To paraphrase a lyric from an old Bob Dylan Track,
Neil, we all wish for
One more cup of coffee for the road
One more cup of coffee ‘fore you go
To the valley below
Among those who paid tributes at Thursday’s funeral was Ngatangiia MP Kaka Ama, who said as a Matavera resident he had probably known Neil longer than anyone else in his community.
“I got my coffee from Neil every day but never once did I get a free coffee.”
Being a coffee addict myself, I first met Neil the day I arrived in the Cook Islands in 2005, and as my provider and neighbour he became one of my best friends here.
And being the editor and publisher of the daily newspaper, I grew to know Neil as a great raconteur and source who delighted in often telling me how to do my job, especially when we got something wrong or missed something newsworthy.

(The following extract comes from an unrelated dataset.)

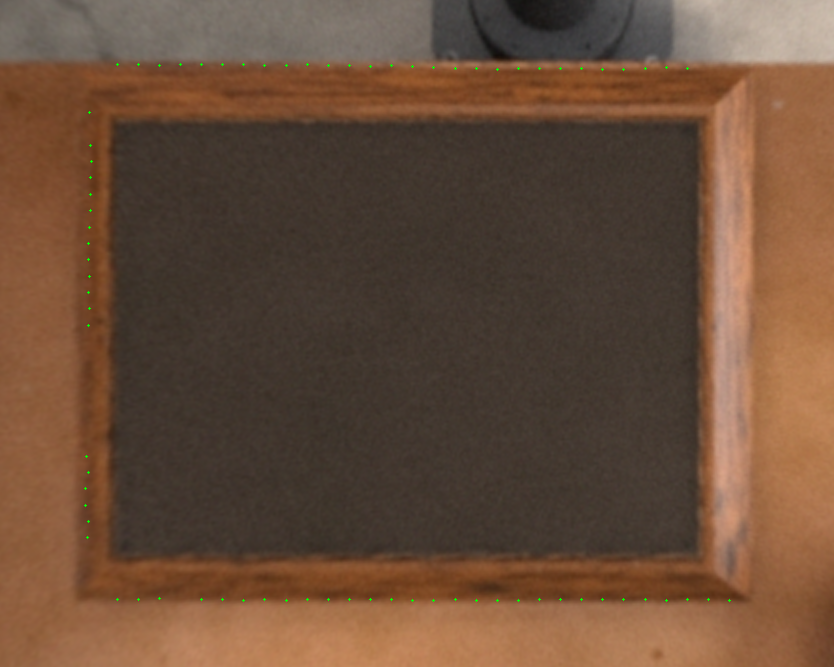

I know he would be embarrassed to know I’m devoting two whole pages to him today, and he’d be highly amused to know that his untimely death caused a furore in our office this week.
His family arranged for a bereavement notice to be published in Thursday’s paper inviting everyone to the funeral but the gremlins were at play on Wednesday night and we went to press mistakenly omitting the death notice.
When I found this out while boarding the plane in Auckland to return for the funeral, I had to intervene and order reprinting of the next day’s newspaper with his bereavement included.
So thanks Neil, you caused us to reprint an entire edition just to get you in it. It was my duty and my last rite in paying respect to a wonderful mate. Thanks bro.